The December 6 Gainer email communicated to other business employees that Rogers had decided not to go forward with the Cinergy CRES agreement but to offer the customers the option agreements that are at the center of this lawsuit.

It is ORDERED that plaintiffs wait until Judge Sargus rules on their objections to the August 9 and September 12, 2014 Orders before filing a motion requesting leave to depose Rogers that is supported by a statement of the facts (and supporting documents) relevant to their knowledge of Rogers' involvement in the decision to abandon the Cinergy CRES agreements.

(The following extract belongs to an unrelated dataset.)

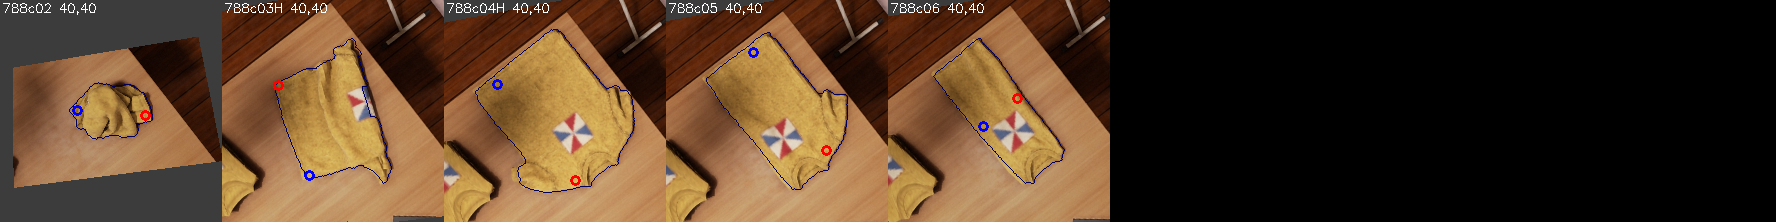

Paul Colbert severance agreement. Plaintiffs' counsel said that during his recent deposition Paul Colbert said that he had a severance agreement with Duke, but he was unwilling to provide a copy to them. Plaintiffs want to know if there is a cooperation agreement and, if so, its terms. Defendants' counsel agreed to provide the severance agreement and cooperation agreement, if any, to plaintiffs.

FootNotes


1. Judge Sargus's Order Setting Trial Date sets June 22, 2015 as the deadline for disclosing trial witnesses.
2. My September 12, 2014 Order required production of the December 6, 2004 Gainer email. September 12, 2014 Order, pp. 1-2, Doc. 192, PageID 3913-14.
3. August 8, 2014 Order, pp. 34-36, Doc. 187, PageID 3872-74.